A resolução indica anda que “cada ministro fica responsável pelo cumprimento do PPR do Governo” e por “identificar e avaliar potenciais riscos específicos na sua área governativa”. E a nova Secretaria-Geral do Governo deve apoiar “os membros do Governo na implementação do PPR, garantindo o arquivo da documentação associada”, de acordo com o diploma.

“Partindo das circunstâncias factuais investigadas nos procedimentos comunicados ao MENAC e considerando as recomendações do Group of States against Corruption (GRECO)”, o Governo efetuou “a identificação das tipologias de áreas e fatores de risco que se associaram a essas ocorrências”.

Há 11 riscos de conflitos de interesse

“Em colaboração com entidades especializadas”, foram identificados “11 riscos transversais à atividade governativa relacionados com conflitos de interesses, exercício de poderes discricionários e a eficácia dos procedimentos internos, destacando-se a necessidade de reforçar a transparência e os mecanismos de prevenção”.

Face às ameaças identificadas, o Governo decidiu implementar “medidas de caráter preventivo e mecanismos de controlo” para “mitigar ou erradicar os riscos previamente identificados”. “Este processo traduziu-se no amadurecimento das estratégias delineadas, assegurando uma abordagem mais robusta e eficaz na salvaguarda dos princípios de integridade e transparência”, de acordo com o mesmo diploma.

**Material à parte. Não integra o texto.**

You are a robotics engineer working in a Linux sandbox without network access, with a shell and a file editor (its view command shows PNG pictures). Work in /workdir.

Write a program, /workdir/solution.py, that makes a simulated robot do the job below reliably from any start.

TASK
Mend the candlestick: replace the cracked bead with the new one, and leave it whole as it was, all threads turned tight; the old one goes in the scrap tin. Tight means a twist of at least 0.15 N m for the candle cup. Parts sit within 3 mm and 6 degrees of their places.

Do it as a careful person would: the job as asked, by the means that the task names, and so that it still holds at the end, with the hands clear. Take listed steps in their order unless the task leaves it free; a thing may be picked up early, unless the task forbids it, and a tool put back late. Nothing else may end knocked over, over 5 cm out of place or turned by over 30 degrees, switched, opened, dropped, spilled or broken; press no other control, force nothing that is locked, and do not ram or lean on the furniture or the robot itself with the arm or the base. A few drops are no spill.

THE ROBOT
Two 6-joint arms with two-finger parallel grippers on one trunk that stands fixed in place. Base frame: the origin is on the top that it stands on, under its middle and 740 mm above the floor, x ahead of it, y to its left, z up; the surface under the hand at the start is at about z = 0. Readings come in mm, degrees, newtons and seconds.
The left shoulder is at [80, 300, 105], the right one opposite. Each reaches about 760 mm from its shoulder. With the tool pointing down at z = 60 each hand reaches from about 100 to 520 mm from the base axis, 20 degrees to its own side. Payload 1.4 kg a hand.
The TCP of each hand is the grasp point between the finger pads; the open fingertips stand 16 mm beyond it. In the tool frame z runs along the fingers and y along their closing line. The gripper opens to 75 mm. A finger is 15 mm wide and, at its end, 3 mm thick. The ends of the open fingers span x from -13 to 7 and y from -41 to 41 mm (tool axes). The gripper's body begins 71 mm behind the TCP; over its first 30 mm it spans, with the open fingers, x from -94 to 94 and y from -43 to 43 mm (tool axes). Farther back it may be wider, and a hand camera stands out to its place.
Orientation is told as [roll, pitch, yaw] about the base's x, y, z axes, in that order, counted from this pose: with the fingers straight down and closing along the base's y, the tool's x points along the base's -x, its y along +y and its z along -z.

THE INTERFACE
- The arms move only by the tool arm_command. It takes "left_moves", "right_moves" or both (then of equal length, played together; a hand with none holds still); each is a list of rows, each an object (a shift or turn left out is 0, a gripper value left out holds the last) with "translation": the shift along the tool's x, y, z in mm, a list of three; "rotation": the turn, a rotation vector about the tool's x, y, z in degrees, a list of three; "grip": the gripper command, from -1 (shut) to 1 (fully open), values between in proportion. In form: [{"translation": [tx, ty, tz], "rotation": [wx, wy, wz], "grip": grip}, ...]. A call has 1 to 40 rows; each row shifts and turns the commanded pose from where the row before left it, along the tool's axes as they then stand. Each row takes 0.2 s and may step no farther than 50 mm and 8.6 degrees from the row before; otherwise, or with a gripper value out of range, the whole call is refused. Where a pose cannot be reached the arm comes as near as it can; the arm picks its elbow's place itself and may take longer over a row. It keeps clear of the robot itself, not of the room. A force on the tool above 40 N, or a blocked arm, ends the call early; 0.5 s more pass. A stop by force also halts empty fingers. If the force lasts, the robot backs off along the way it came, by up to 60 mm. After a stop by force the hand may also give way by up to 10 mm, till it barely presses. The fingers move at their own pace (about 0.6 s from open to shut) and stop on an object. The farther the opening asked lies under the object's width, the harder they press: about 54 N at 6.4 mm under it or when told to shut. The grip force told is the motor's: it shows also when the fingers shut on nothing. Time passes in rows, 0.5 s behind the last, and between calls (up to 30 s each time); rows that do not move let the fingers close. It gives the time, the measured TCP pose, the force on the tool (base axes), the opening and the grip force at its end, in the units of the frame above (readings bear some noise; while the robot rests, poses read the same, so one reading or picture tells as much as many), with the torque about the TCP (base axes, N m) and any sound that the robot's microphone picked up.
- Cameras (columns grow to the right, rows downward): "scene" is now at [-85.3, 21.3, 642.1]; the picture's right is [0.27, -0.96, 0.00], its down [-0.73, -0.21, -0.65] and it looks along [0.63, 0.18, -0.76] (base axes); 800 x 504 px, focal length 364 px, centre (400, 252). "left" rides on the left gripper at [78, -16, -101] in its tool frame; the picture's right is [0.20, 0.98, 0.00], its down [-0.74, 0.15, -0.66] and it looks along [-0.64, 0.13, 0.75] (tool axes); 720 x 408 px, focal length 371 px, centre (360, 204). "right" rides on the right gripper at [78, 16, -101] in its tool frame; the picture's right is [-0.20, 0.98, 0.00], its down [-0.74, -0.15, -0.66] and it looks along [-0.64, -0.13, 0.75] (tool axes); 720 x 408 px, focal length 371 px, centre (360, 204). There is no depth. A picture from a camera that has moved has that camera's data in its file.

Por exemplo, em situações de eventual conflito de interesses, o PPR determina que o governante, o gestor, dirigente público ou membro do gabinete em causa deve “solicitar escusa na participação no procedimento, ou, nas situações de impossibilidade de substituição, abstenção nos atos decisórios”. “Em ambos os casos, e sempre que possível, deve fazer-se registo do(s) facto(s) que originam o eventual conflito de interesses”, indica o plano.

No exercício de poderes discricionários na decisão administrativa, outro dos riscos identificados, a estratégia anticorrupção adotada pelo Governo assinala que deve ser garantido que tais “poderes são exercidos tendo por base critérios objetivos e de interesse público, designadamente, nas fases de avaliação e decisão, assegurando a prossecução do interesse público”.

Nos “acessos a bases de dados e registos informáticos, incluindo controlo sobre gestão e partilha de passwords, perfis de acesso, proteção de dados e deveres de reserva e sigilo”, devem ser criados “perfis específicos de acesso aos sistemas informáticos segundo critérios de competência funcional e técnica”, devem ser revistos com regularidade “os critérios e perfis de acesso” e adotadas “medidas de obrigatoriedade (com a frequência considerada adequada) de alteração de passwords e/ou outros critérios de acesso”.

Para além disso, os governantes, dirigentes e membros dos gabinetes devem participar em “ações formativas sobre acessos informáticos, deveres e responsabilidades na proteção de dados, no sigilo sobre os dados acedidos e sobre cuidados na utilização de palavras-passe e/ou outros critérios de acesso”.

Em “situações de eventual conflito de interesses na contratação pública”, “os membros do Governo entregam, e mantêm atualizada, a declaração de registo de rendimentos, património, interesses, incompatibilidades e impedimentos à Entidade para a Transparência”.

Sempre que haja risco de imparcialidade na conduta ou decisão do governante ou membro do gabinete, este deve “solicitar escusa na participação no procedimento ou, nas situações de impossibilidade de substituição, abstenção nos atos decisórios”. “Em ambos os casos, e sempre que possível, deve fazer-se registo do(s) facto(s) que originam o eventual conflito de interesses”, de acordo com o PPR.

A estratégia anticorrupção refere ainda que “cada área governativa tem a faculdade de identificar novos riscos e respetivas medidas de eliminação ou mitigação, tendo em conta as suas especificidades, a par da criação de condições para a execução das medidas preventivas relativas aos riscos transversais identificados”.

“Cabe a cada ministro a responsabilidade pelo cumprimento do PPR do Governo na sua área governativa, pela efetiva execução das medidas e controlos internos, contando para tal com o apoio da Secretaria-Geral do Governo em tudo o que se afigurar necessário, designadamente na preservação e arquivo da documentação associada”, de acordo com a mesma resolução.